If you’re cooking in stages, either complete the cooking in one session or keep the food below 40°F between stages. The temperature danger zone article explains why this 40-140°F window is the critical control point.

Sous Vide and Pasteurization by Time

Lower temperatures held for longer periods achieve the same bacterial kill as higher temperatures held briefly. This is the principle behind pasteurization — milk pasteurization historically used 145°F for 30 minutes (low-temp long-time) or 161°F for 15 seconds (high-temp short-time). Both achieve the same bacterial reduction.

Sous vide applies this principle to cooking. At 140°F held for 30 minutes, chicken reaches pasteurization levels adequate for safe consumption. This produces dramatically different texture — noticeably juicier and more tender — but requires precise time-temperature control. For home cooks without calibrated sous vide equipment, sticking to USDA minimums measured with a thermometer remains the reliable approach.

What This Means for You

Get a good instant-read thermometer and use it every time. Insert it into the thickest part of the meat, away from bone. Check multiple spots in a burger or thick roast.
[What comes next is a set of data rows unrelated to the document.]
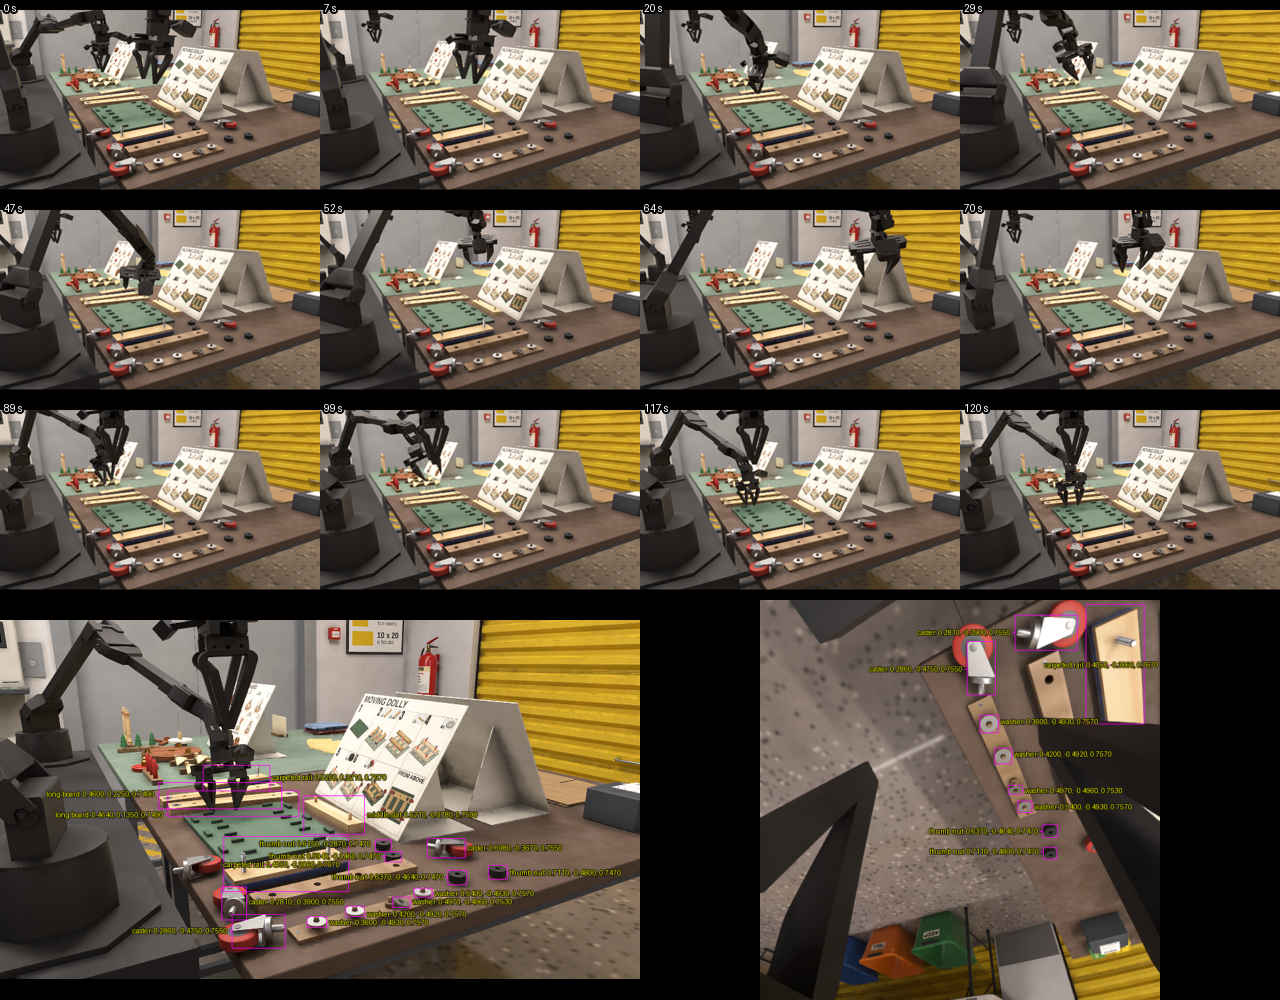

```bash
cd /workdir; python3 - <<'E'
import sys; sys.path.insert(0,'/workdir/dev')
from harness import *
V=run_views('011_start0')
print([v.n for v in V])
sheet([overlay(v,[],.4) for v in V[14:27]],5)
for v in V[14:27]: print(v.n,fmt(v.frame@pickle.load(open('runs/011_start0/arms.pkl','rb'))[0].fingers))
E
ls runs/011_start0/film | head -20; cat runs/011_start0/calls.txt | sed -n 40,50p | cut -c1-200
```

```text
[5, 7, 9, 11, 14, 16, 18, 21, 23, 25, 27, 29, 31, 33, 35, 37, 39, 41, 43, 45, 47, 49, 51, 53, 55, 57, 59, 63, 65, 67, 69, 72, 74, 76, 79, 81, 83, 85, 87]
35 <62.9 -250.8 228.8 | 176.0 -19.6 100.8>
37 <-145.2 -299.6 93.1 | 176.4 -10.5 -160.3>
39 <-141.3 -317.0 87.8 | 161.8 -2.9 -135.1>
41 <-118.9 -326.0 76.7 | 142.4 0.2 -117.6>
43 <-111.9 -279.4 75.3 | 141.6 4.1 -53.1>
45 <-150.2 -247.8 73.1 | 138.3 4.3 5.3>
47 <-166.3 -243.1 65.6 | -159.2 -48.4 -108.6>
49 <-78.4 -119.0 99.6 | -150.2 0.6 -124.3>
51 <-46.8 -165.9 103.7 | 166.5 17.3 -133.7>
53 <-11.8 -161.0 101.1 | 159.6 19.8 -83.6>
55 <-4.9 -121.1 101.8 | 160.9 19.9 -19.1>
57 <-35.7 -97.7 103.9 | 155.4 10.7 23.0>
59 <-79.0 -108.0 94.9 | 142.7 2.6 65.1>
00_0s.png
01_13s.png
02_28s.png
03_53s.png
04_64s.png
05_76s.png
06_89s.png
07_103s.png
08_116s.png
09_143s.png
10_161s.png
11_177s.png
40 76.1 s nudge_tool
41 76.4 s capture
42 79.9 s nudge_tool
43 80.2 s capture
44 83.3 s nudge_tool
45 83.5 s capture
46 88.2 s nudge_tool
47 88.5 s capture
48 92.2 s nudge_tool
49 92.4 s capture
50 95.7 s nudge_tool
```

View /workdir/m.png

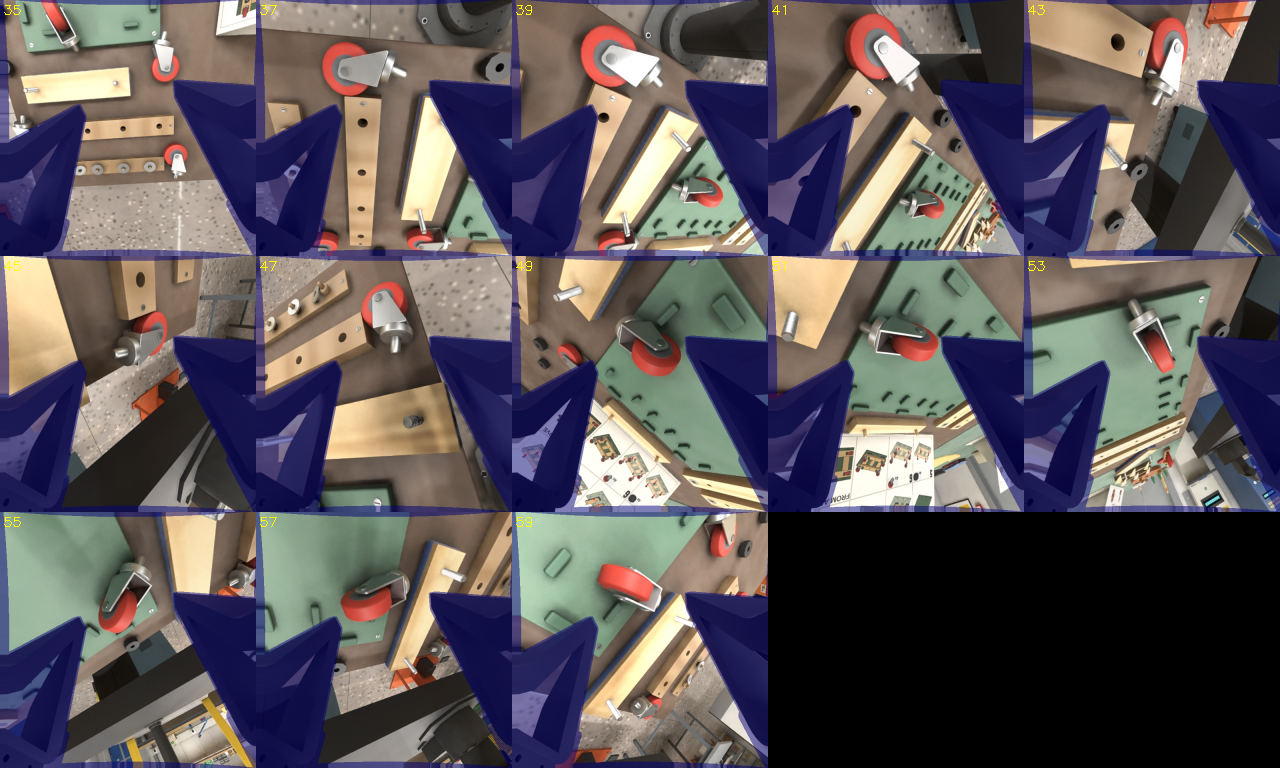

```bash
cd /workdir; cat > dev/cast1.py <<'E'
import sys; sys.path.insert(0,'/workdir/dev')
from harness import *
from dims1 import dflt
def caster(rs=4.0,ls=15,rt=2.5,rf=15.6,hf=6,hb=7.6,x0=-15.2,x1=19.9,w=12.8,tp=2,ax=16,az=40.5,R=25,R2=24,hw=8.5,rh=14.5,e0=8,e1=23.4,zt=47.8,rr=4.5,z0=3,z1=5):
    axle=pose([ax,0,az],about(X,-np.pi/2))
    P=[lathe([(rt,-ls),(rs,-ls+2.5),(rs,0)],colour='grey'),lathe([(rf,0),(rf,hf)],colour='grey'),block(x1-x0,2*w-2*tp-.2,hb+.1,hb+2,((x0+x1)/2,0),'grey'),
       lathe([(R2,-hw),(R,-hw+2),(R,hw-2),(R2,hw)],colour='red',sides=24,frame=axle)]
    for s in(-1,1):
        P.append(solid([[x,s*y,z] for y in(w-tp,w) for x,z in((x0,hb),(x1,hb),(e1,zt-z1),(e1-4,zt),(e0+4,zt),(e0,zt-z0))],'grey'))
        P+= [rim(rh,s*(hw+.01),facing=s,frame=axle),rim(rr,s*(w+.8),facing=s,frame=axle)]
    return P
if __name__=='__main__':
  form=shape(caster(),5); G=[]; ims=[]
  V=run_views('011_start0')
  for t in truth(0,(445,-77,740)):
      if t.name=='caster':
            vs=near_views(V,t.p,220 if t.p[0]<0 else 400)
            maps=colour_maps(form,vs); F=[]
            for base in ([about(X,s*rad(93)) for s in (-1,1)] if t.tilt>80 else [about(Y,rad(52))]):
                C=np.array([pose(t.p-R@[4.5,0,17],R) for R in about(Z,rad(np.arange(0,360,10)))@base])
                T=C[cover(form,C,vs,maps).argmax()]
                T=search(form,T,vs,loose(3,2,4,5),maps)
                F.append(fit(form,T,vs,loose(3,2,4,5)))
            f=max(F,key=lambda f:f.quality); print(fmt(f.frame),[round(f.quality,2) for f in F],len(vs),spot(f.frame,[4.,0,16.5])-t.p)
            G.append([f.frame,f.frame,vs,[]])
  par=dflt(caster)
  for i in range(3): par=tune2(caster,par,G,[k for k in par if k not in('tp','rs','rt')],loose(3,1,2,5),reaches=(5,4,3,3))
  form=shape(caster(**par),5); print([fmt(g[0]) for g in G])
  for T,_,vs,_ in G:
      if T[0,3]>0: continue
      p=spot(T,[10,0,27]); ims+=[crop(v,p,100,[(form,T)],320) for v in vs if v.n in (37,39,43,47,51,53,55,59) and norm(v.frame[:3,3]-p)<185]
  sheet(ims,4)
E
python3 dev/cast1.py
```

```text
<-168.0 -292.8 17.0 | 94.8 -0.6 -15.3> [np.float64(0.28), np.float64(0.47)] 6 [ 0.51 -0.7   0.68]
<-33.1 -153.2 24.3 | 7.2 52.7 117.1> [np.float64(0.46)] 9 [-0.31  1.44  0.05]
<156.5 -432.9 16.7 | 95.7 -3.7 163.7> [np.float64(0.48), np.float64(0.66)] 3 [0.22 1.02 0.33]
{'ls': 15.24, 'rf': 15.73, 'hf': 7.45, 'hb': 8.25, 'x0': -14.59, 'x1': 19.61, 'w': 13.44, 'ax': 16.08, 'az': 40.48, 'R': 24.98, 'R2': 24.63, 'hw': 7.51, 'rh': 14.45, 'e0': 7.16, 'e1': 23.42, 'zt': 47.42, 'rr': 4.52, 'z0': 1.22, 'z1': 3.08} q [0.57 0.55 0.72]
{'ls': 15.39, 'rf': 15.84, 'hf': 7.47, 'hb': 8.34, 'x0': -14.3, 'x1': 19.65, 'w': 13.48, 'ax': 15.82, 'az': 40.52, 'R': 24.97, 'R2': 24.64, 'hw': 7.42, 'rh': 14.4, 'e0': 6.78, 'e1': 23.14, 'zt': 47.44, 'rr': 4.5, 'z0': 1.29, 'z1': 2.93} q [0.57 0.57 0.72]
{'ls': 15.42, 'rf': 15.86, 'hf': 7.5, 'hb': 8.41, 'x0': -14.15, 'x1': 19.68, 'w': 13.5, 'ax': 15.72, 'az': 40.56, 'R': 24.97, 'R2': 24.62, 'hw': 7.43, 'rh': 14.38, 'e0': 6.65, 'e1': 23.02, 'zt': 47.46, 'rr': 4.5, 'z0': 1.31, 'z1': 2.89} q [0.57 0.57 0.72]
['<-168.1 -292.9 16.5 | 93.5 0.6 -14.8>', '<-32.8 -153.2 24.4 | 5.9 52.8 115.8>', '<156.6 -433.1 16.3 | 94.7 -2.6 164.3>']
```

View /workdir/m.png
After reaching 145°F, let the meat rest 3 minutes before cutting — temperature continues rising during rest. Don't rely on color or juices running clear.

References

  1. USDA FSIS. Safe Minimum Internal Temperatures. Food Safety and Inspection Service.
  2. FDA. Safe Food Handling. U.S. Food and Drug Administration.
  3. Doyle ME, Mazzotta AS. (2000). Review of studies on the thermal resistance of Salmonellae. Journal of Food Protection. PMID: 10852575.
  4. USDA FSIS. Is Pink Turkey Meat Safe?